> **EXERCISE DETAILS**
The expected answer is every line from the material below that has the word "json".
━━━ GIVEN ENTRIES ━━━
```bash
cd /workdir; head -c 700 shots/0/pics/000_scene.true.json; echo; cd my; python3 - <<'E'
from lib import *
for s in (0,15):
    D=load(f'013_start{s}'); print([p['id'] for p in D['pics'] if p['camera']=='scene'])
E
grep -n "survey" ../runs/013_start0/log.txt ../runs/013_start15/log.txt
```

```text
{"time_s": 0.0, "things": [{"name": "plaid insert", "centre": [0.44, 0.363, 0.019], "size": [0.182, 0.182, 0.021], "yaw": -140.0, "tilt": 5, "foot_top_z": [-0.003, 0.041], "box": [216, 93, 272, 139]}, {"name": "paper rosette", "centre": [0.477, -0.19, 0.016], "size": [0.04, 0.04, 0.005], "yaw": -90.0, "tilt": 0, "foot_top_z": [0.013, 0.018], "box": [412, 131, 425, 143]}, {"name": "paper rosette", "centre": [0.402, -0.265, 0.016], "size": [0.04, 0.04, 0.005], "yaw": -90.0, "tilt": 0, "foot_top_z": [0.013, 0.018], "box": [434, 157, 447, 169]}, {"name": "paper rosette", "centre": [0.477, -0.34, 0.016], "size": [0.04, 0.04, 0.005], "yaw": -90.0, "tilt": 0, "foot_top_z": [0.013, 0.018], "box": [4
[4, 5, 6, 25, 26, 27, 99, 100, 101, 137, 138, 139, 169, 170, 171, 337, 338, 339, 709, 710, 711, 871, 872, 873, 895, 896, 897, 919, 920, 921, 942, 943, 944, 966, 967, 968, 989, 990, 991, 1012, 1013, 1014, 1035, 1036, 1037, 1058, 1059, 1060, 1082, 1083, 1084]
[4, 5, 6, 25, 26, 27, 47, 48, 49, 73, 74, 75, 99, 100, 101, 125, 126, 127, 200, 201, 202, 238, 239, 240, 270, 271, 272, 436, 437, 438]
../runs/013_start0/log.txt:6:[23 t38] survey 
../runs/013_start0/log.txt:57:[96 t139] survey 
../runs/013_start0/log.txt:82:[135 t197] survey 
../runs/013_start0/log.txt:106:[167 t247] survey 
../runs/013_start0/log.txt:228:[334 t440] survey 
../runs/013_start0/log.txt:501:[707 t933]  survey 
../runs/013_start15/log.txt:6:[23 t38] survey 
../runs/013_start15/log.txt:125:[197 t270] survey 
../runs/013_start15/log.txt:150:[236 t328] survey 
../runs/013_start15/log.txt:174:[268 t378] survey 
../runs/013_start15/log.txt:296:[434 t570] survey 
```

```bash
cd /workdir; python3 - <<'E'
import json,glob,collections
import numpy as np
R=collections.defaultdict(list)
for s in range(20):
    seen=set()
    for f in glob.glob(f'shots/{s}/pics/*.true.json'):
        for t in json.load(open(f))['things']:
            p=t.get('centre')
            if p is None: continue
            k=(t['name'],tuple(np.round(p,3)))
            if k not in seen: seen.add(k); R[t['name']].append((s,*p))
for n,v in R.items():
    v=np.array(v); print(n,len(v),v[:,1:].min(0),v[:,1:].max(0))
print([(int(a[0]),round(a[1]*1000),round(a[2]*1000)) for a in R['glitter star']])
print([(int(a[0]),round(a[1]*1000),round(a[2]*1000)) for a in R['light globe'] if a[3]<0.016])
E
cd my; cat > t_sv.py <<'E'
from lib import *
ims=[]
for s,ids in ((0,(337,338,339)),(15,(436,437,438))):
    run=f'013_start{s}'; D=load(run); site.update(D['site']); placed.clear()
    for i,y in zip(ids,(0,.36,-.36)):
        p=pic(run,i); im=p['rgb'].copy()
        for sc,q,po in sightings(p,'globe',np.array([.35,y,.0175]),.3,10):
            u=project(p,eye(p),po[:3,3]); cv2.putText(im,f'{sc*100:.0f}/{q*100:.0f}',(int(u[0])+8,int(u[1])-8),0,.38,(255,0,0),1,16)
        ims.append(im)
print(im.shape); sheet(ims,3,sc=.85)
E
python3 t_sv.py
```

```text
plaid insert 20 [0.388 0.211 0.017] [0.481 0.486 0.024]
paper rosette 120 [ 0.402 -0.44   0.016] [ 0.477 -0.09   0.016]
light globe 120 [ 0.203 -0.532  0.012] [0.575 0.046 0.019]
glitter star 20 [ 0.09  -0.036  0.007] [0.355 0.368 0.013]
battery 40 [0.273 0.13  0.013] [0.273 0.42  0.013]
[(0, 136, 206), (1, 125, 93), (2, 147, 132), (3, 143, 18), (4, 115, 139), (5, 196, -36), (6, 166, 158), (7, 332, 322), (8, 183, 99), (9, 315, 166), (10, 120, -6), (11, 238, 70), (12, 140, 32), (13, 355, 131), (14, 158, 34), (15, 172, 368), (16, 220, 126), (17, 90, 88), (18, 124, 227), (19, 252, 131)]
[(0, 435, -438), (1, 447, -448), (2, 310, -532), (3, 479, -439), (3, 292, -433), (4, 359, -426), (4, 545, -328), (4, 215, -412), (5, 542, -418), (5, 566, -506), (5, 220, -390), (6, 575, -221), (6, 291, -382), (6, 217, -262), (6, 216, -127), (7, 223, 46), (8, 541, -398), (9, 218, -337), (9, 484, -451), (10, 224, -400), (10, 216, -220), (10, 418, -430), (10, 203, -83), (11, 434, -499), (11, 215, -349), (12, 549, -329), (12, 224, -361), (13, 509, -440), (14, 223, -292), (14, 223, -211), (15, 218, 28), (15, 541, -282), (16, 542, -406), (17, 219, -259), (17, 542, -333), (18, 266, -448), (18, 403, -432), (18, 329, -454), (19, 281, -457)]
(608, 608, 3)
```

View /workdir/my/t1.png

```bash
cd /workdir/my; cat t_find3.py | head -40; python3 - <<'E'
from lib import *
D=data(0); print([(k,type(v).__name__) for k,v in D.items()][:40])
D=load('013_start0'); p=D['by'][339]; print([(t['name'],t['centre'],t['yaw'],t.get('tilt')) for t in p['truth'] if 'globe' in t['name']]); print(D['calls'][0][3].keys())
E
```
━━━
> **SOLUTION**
cd /workdir; head -c 700 shots/0/pics/000_scene.true.json; echo; cd my; python3 - <<'E'
import json,glob,collections
    for f in glob.glob(f'shots/{s}/pics/*.true.json'):
        for t in json.load(open(f))['things']:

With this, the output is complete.